After the study period was over, and Jurnet and the Rabbi sat over cups of tea, Jurnet remembered. “You never said what happe
ned to the doctor, Haim HaLevi.”
“Oh, the King came to Angleby, eventually. Not a bad man, in the context of his time. What he did was remind the citizens yet again that, as a Jew, the man was royal property. He warned them that if anyone touched so much as a hair of his head, he’d punish the whole city collectively.”

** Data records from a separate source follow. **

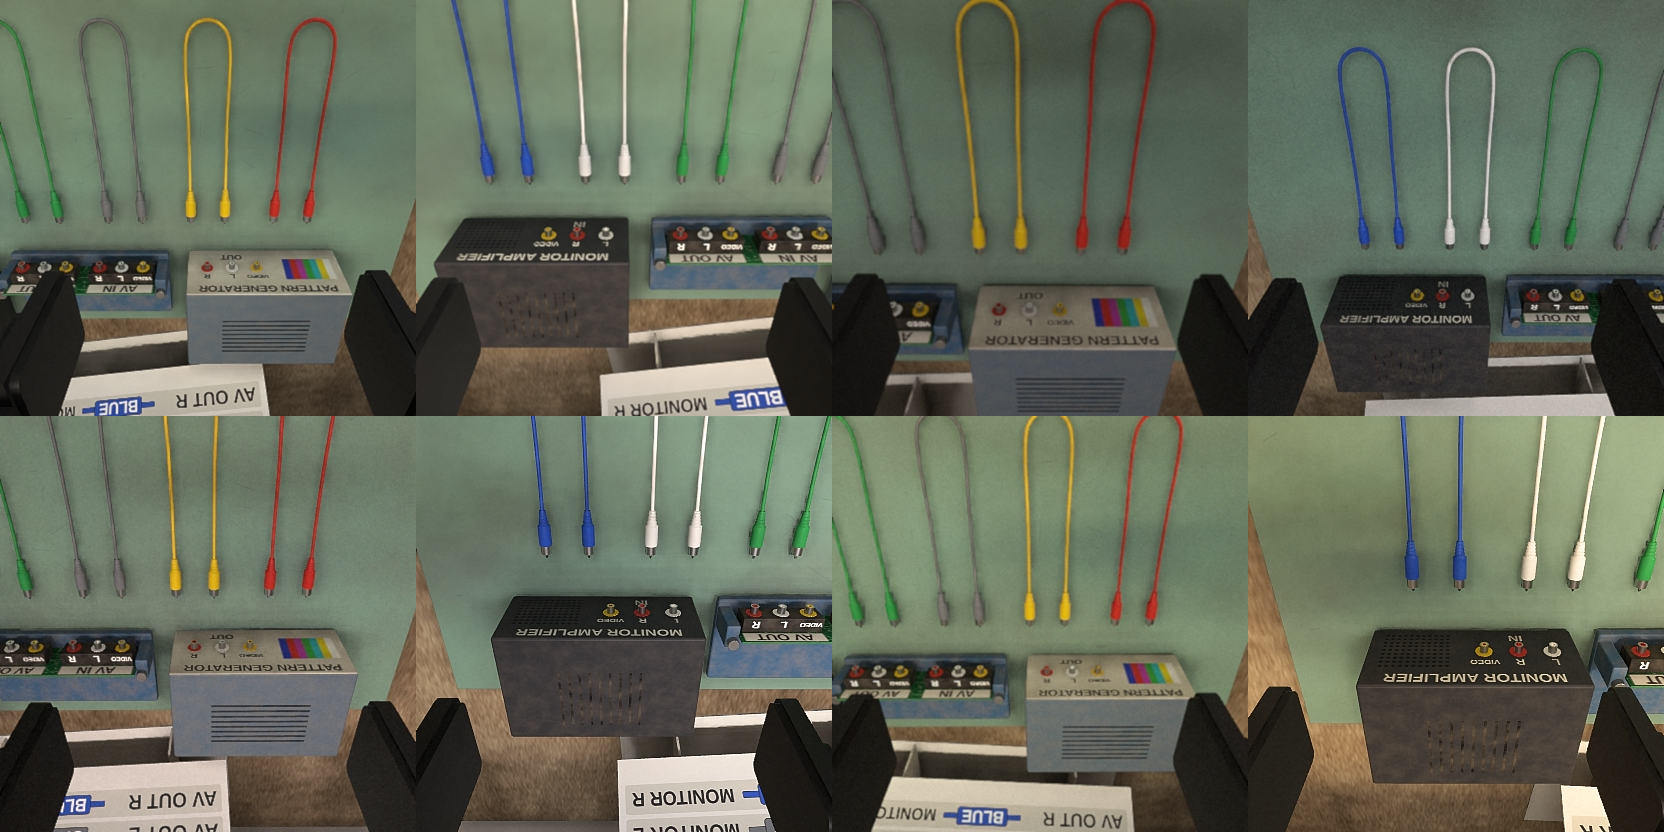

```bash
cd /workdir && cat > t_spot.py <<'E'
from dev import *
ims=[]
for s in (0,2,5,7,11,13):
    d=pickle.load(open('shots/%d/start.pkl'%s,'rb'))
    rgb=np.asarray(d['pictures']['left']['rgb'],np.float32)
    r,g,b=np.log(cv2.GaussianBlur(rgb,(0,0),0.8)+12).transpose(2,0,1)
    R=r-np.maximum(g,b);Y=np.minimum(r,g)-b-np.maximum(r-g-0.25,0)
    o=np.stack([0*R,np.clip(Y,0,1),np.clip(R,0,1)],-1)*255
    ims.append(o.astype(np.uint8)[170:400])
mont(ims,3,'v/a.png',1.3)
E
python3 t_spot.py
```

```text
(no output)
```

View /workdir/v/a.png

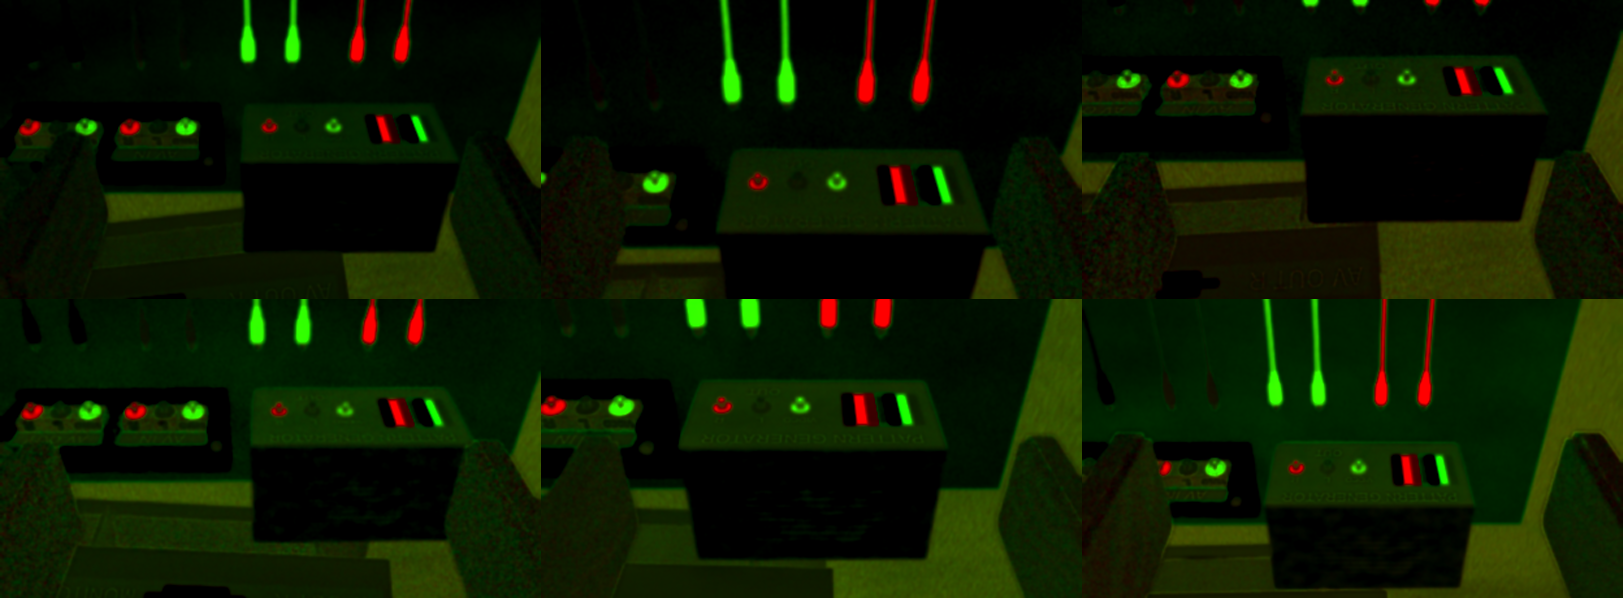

“That was something, at least.”
“Nothing at all. Three months later, a mob broke into Haim HaLevi’s home—he’d gone back to his house in Cobblegate on the strength of the King’s promise—castrated him, broke his arms and legs, and hung him upside down on a cross. Next day, by which time he may or may not have been dead, they took his body down, dismembered it, and threw the pieces down a well. His last words were said to be, ‘Water my plants.’”
Suddenly it did not seem like something that had happened 840 years ago.
“And did the King carry out his threat?” Jurnet asked at last.
“You must be joking. Kings have more important things to think about. It was, after all, just another Jew.”
Chapter Six
On his way home Jurnet made a detour so as to pass the Institute. It was shut up for the night, as he had known it would be; no Miriam on the steps waiting to be picked up, the only light an illuminated notice-board advertising a forthcoming course in obedience-training for dogs. He made a mental note to tell Taleh.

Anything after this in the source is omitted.